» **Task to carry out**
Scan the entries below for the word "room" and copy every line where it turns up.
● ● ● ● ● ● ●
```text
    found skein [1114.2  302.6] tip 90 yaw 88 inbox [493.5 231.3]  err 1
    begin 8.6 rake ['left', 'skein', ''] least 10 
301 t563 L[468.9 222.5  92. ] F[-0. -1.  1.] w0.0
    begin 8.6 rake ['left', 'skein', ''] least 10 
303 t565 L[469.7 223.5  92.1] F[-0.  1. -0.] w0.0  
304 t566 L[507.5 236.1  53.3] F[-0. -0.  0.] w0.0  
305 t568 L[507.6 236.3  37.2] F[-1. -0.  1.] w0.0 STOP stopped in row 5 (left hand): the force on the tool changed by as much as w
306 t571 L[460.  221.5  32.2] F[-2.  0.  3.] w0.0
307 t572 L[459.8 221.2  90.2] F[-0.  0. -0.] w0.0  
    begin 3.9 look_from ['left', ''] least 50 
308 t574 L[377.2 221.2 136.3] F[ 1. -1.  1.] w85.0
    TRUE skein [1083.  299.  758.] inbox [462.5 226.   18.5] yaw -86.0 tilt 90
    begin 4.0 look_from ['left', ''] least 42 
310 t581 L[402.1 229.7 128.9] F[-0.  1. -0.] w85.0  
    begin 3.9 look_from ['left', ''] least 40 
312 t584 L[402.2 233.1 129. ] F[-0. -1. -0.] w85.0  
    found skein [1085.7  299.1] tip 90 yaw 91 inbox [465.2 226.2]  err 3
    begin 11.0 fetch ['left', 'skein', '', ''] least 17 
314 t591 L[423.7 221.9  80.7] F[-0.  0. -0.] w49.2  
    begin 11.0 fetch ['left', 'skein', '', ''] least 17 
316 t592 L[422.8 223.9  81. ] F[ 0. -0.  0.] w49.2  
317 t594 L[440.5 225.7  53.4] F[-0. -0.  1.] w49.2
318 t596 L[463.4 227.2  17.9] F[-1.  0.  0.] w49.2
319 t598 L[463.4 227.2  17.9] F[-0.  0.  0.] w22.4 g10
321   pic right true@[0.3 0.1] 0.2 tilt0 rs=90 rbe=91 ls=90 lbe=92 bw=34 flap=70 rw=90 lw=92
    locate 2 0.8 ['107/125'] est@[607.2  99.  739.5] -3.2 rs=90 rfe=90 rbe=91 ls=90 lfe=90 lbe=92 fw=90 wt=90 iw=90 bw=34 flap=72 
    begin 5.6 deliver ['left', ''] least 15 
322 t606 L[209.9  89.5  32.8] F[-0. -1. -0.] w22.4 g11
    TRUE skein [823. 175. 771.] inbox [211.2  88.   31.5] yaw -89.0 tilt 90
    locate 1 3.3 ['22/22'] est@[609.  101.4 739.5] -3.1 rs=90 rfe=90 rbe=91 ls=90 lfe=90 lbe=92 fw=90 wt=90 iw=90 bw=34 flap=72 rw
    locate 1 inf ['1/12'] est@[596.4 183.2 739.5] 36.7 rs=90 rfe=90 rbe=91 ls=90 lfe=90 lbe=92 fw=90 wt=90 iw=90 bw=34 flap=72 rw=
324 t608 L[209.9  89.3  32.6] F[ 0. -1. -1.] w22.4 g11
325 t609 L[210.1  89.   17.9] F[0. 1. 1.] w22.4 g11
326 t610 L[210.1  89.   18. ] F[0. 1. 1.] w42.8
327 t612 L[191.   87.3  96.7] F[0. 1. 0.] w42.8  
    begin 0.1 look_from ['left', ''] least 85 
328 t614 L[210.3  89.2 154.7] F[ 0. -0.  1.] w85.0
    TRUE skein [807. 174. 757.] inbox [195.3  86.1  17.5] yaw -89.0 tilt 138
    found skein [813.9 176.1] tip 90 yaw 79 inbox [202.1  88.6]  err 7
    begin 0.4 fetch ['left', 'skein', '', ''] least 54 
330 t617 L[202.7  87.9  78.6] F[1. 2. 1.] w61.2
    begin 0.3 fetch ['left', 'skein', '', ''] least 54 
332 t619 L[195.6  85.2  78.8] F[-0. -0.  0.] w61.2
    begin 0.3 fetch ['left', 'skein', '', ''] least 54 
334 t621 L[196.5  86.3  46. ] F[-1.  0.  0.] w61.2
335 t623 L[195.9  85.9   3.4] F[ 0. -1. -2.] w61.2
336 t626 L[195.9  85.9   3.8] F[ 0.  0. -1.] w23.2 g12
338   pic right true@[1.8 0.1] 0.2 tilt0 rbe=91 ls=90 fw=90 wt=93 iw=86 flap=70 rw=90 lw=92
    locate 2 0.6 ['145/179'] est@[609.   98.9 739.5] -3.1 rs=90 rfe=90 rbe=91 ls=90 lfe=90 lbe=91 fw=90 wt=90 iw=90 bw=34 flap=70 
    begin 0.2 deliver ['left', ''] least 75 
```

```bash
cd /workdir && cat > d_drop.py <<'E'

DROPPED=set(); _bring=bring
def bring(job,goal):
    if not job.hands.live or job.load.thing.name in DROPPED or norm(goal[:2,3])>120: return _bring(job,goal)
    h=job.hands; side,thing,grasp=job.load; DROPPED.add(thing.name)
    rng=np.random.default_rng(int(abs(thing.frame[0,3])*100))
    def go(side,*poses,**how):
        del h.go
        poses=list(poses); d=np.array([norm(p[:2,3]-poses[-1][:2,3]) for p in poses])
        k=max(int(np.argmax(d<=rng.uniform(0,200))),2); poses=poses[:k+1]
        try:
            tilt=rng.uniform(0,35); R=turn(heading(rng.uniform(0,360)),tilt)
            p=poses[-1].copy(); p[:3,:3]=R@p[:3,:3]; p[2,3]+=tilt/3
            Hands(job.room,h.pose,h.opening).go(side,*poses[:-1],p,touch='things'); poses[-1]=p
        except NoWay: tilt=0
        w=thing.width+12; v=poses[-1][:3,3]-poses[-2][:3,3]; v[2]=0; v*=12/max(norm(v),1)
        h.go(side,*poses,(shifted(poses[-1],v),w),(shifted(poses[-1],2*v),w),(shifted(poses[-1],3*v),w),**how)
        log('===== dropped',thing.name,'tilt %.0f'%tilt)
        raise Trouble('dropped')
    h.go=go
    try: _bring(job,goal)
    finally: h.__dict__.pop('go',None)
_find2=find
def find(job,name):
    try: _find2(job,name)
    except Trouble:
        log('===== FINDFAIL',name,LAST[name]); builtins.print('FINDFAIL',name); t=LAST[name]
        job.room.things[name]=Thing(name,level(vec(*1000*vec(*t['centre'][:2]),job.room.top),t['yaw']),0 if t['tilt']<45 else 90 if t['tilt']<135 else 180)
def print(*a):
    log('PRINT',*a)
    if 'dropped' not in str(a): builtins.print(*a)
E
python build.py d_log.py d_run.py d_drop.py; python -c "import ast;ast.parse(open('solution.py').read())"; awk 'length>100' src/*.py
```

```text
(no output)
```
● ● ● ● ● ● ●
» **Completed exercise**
            Hands(job.room,h.pose,h.opening).go(side,*poses[:-1],p,touch='things'); poses[-1]=p
        job.room.things[name]=Thing(name,level(vec(*1000*vec(*t['centre'][:2]),job.room.top),t['yaw']),0 if t['tilt']<45 else 90 if t['tilt']<135 else 180)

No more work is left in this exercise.